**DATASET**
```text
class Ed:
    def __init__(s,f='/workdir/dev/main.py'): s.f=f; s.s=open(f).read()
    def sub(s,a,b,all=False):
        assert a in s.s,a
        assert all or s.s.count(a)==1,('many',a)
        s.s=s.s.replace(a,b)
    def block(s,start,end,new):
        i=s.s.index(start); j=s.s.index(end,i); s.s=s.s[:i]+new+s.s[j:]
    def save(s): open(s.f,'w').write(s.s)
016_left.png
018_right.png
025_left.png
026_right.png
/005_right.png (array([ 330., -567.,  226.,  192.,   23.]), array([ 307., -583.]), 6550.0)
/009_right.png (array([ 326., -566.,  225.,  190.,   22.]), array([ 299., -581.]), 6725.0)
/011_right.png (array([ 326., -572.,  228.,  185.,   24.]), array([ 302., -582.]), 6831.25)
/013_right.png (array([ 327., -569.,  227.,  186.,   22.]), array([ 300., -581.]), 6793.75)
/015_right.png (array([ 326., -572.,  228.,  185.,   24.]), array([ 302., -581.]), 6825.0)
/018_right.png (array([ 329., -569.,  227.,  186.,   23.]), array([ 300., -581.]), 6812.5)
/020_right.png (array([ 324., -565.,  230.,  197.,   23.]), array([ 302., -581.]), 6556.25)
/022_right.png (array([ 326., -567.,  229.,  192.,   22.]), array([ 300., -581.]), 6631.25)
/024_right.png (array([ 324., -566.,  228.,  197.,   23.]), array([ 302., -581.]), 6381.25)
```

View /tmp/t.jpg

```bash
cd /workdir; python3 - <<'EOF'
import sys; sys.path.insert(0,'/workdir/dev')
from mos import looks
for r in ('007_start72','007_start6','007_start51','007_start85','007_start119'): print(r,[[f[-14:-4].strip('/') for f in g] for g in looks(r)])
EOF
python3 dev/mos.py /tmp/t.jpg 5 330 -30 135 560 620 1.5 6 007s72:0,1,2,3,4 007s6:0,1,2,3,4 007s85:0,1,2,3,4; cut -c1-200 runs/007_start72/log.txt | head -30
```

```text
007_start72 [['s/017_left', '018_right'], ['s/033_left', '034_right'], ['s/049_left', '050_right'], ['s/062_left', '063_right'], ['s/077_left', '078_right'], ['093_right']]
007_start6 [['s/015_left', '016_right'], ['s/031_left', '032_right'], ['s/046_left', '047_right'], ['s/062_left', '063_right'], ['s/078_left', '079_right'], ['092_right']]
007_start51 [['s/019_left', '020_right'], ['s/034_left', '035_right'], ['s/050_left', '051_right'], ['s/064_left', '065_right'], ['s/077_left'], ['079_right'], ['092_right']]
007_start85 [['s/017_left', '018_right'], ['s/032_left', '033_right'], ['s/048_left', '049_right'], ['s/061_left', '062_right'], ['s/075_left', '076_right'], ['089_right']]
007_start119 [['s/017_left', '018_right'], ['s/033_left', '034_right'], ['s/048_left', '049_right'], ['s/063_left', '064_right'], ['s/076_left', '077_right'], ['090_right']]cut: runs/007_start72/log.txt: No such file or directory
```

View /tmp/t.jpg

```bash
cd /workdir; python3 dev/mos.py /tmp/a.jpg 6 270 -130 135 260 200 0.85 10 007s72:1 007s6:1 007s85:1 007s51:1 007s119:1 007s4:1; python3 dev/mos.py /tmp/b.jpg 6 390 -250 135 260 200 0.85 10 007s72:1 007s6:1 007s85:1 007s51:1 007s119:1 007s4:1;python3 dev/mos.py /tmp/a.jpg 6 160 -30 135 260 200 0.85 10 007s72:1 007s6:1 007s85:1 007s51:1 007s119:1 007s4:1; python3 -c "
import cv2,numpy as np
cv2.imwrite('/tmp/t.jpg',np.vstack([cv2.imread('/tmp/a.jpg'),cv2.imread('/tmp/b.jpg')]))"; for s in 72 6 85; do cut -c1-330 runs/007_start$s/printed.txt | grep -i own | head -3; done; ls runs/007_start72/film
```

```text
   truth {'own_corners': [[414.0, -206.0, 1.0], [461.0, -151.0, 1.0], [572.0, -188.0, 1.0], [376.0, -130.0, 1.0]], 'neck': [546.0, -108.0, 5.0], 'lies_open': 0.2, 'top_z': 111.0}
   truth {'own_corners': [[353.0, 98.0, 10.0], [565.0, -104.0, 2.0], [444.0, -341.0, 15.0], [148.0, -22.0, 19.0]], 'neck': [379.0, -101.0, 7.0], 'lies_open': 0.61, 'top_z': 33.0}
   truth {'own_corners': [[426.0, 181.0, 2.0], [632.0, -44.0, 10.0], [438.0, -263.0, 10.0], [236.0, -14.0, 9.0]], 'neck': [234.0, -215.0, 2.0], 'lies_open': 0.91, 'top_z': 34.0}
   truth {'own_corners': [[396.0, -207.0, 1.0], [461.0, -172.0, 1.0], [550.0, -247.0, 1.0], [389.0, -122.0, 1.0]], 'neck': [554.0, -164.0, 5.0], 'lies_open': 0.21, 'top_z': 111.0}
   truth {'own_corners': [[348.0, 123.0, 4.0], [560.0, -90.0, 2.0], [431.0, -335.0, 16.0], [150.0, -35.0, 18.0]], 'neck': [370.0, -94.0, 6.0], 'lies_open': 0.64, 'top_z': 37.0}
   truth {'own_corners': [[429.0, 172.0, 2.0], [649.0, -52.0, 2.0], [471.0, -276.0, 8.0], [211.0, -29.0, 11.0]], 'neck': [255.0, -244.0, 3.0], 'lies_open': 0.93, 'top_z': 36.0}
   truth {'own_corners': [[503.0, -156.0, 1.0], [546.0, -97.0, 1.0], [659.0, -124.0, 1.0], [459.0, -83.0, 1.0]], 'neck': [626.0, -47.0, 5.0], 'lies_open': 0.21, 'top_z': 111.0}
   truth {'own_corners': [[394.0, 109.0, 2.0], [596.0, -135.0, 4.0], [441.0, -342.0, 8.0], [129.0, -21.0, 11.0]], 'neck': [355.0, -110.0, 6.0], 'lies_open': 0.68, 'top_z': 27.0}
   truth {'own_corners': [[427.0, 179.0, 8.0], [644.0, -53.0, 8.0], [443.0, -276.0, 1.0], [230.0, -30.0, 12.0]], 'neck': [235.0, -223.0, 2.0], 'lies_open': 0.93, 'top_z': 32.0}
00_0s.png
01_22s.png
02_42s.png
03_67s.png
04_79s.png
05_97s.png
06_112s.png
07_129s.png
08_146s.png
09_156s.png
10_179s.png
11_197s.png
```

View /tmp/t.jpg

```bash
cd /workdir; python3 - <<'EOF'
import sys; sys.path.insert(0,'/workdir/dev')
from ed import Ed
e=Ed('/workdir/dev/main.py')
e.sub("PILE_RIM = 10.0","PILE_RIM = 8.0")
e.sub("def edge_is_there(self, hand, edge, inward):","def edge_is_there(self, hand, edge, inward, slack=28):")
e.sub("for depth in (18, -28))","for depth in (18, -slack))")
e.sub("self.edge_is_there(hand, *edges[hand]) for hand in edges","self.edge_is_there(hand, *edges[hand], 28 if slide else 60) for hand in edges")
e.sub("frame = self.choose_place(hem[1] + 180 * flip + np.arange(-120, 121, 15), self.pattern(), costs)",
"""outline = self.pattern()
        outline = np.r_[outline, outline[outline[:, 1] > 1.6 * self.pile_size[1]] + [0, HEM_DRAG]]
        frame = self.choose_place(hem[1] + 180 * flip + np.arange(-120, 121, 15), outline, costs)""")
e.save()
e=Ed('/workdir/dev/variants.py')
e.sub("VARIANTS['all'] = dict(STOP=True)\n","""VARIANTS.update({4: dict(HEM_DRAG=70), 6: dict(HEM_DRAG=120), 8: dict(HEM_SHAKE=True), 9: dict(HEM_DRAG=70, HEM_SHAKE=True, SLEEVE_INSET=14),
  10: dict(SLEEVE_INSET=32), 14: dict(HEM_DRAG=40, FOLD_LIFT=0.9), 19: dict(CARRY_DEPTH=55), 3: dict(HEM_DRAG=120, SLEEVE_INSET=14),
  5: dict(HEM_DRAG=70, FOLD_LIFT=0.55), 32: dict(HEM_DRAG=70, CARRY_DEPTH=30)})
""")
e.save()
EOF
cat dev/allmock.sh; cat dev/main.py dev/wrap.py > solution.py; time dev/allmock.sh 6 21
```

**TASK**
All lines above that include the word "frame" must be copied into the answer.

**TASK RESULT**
e.sub("frame = self.choose_place(hem[1] + 180 * flip + np.arange(-120, 121, 15), self.pattern(), costs)",
        frame = self.choose_place(hem[1] + 180 * flip + np.arange(-120, 121, 15), outline, costs)""")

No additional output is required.